Texas primary care doctors say they’re hemorrhaging cash and at risk of closing their doors during the coronavirus pandemic, and a new trade group proposal argues it’s time for Texas lawmakers to overhaul how physicians’ practices get paid.
More patients are forgoing office visits as they stay home to avoid the virus, and doctors’ offices report that their revenues have fallen sharply as a result. Many large health insurance companies have posted huge profits during the same period.
A family physician trade group wants insurers to share the wealth, and with four months before the 2021 legislative session is scheduled to begin, they’re asking state lawmakers for help. The Texas Academy of Family Physicians calls its proposal a “Primary Care Marshall Plan,” a reference to the massive program of U.S. investment to help parts ofEurope rebuild after World War II.
“Just as the aftermath of war offers an opportunity to rebuild, the devastation COVID-19 wrought on our health care system and our economy gives us the opportunity to rebuild a better, more cost-effective system of care,” the proposal says.

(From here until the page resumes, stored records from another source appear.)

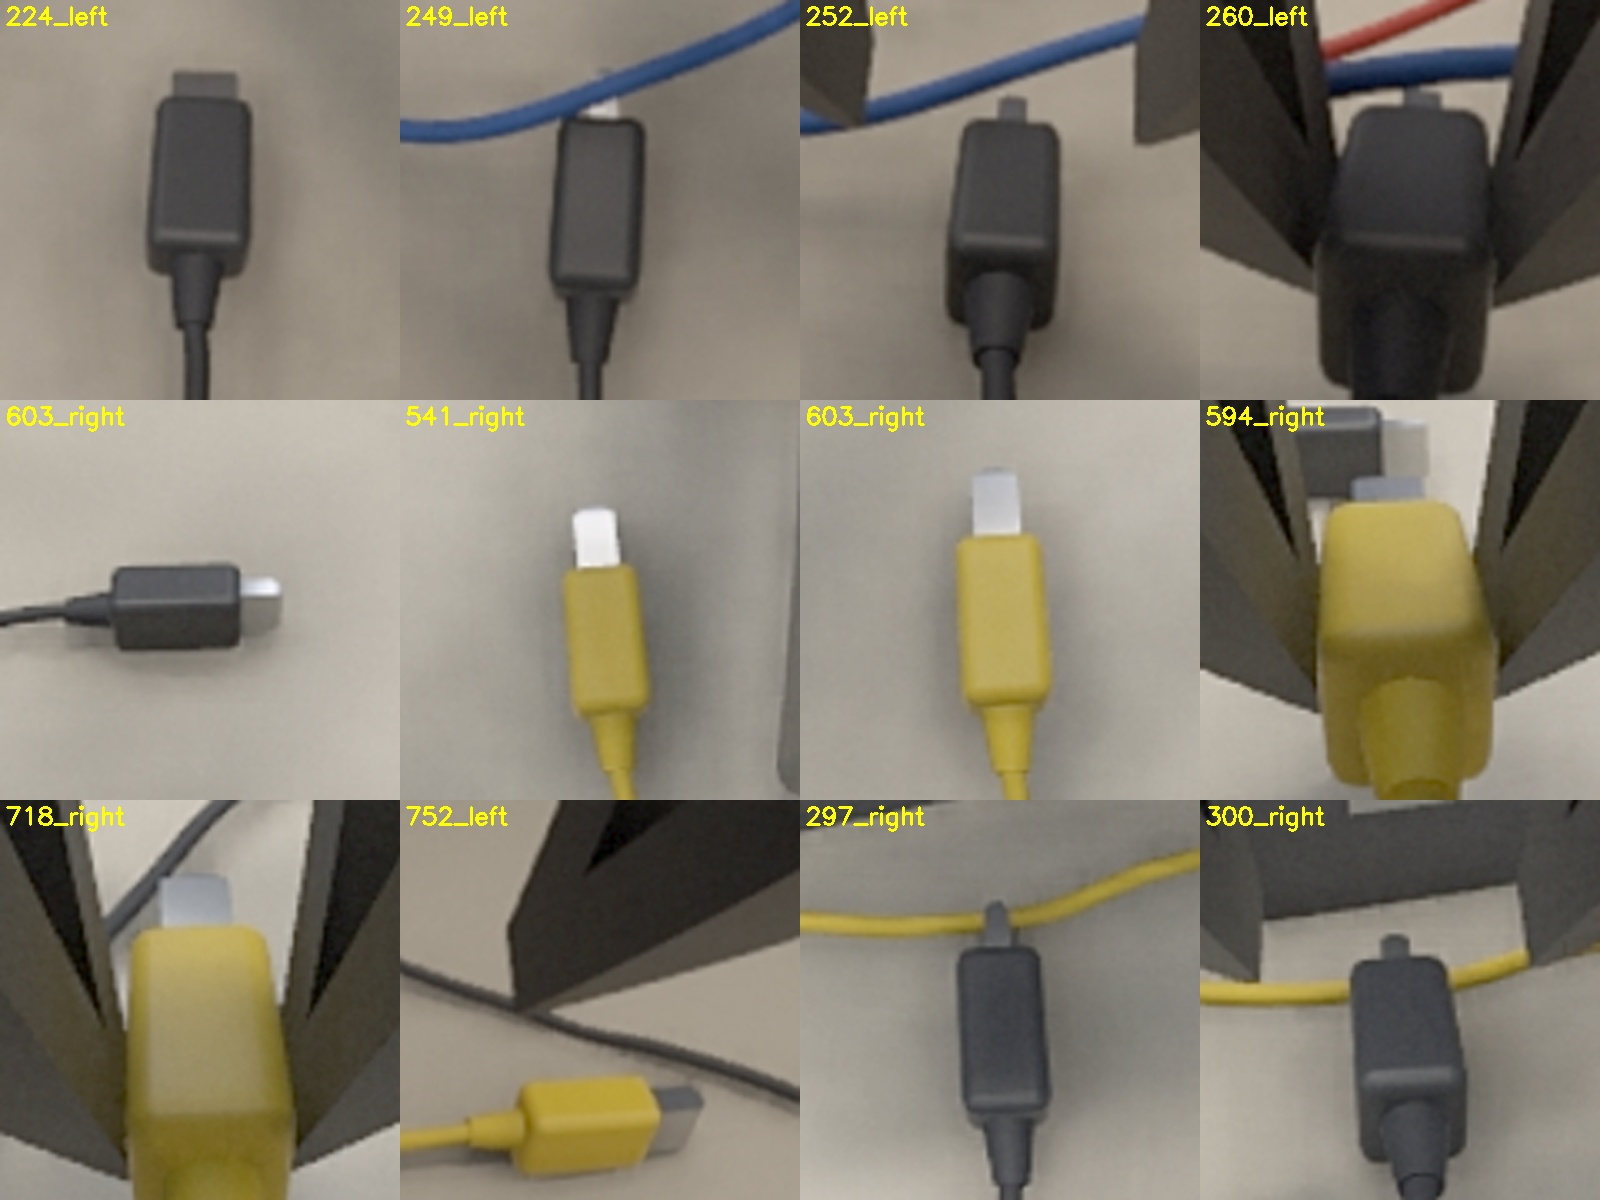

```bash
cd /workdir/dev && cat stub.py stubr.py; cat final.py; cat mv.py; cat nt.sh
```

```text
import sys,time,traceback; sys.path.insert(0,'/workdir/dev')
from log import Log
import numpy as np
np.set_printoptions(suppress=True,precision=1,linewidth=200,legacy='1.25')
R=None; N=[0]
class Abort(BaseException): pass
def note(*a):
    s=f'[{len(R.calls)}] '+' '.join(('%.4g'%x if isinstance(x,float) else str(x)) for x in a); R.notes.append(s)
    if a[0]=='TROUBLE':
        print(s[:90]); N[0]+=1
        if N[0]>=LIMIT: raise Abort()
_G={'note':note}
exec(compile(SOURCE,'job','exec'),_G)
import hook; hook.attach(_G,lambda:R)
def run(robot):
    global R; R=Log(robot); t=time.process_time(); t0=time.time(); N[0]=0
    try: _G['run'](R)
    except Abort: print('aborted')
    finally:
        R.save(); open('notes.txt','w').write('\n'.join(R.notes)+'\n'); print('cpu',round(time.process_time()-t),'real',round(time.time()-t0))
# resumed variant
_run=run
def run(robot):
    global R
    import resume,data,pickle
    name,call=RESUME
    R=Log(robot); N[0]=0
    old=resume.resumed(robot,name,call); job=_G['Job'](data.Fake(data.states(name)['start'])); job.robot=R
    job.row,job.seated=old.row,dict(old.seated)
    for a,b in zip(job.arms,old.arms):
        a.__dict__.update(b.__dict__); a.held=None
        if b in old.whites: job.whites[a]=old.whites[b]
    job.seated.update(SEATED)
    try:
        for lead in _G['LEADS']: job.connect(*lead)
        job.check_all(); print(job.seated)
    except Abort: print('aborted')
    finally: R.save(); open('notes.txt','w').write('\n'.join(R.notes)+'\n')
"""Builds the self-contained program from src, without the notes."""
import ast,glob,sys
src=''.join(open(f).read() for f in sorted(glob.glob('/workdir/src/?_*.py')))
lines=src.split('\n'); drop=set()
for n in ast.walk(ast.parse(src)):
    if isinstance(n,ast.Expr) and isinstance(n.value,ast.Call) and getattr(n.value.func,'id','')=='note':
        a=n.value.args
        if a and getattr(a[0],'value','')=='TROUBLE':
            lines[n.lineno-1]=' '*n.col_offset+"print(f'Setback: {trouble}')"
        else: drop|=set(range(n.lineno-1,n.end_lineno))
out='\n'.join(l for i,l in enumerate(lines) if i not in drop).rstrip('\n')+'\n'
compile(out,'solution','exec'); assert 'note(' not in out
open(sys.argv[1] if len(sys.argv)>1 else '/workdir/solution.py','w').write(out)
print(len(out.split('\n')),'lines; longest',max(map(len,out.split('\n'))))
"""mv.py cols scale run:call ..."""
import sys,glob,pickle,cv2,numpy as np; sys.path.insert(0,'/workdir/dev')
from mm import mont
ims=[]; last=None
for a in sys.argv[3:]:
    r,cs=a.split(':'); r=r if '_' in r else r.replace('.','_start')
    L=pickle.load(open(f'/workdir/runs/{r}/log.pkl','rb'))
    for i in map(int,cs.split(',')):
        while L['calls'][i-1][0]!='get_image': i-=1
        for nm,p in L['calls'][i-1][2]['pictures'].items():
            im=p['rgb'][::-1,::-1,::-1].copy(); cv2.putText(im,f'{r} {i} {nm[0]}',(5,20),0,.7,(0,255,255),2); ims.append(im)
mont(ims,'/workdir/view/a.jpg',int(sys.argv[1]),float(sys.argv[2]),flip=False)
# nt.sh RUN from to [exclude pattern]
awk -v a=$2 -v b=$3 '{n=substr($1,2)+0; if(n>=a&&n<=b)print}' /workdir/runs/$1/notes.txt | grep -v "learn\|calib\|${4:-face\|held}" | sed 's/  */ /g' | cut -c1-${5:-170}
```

The physician group, which represents nearly 10,000 members, is also asking for other reforms, such as new state laws to make it easier for physicians to get paid for seeing patients via telemedicine. It’s calling on the Texas Legislature to expand the Medicaid public insurance program to cover poor adults, which would lower the state’s uniquely high uninsured rate and increase the number of paying customers at doctors’ offices. And it wants lawmakers to restore funding to a program that studied health disparities among racial groups until it was defunded in 2017.
But payment reform is their No. 1 demand, with the proposal calling for state-governed health plans to move away from the traditional “fee-for-service” payment model. Under that system, the mainstream in American medicine, physicians bill insurance companies based on each discrete service they provide, such as an office visit, lab test or immunization.
The doctors instead want insurance companies to embrace a “prospective payment” model, in which insurers pay physicians a set fee per patient each month, akin to a subscription service.
Those changes are necessary to keep primary care physicians’ offices afloat, doctors say.
“Multiple insurers have made record profits, and their good fortune with corona[virus] is done on my back, in a sense,” said Dr. Erica Swegler, a family physician in Austin.
The number of patients coming to Swegler’s office fell by more than half this spring during Gov. Greg Abbott’s stay-home order. Now she estimates she’s seeing somewhere between 70% and 80% of normal patient volumes. But many of those patients are opting for remote telemedicine visits, which Swegler says yield stingier payments from health insurers.
At the same time, some costs of doing business have grown during the pandemic, with items like gloves and masks demanding twice their pre-pandemic prices. As a cost-cutting measure, she said her office no longer carries a supply of vaccines on hand.
Swegler’s monthly revenue is down about $5,000 to $10,000 per month, which she says she has only been able to swallow by deferring loan payments, depleting a retirement fund and taking a pay cut.
“We are literally hanging in, so it’s a day-by-day, week-by-week thing,” she said.
Some 8% of U.S. doctors reported shuttering their practices in the past four months because of the coronavirus, according to an August survey published by the nonprofit Physicians Foundation. More than 40% reported cutting staff.
Congressional bailouts such as Paycheck Protection Program loans have helped delay a spate of closures, doctors say, but those funds are drying up.
Dr. Christopher Crow, chief executive of the Catalyst Health Network, which includes nearly 1,000 primary care providers in North, Central and East Texas, said health insurers are warming up to the idea of prospective payments.
In the North Texas market, the physician network has agreements with two major insurers to enter such a payment arrangement, said Crow, who aims to sign with two more by 2022.
Virtually all of the network’s members have taken pay cuts this year, he said. If more primary care doctors go out of business, he said, more patients will miss out on preventive health care and end up receiving expensive emergency care later.
“The fact that we don’t supply good primary care means that we are taxing the citizens of Texas for more expensive health care in the future,” he said. “It is absolutely fiscally irresponsible, not to mention morally irresponsible.”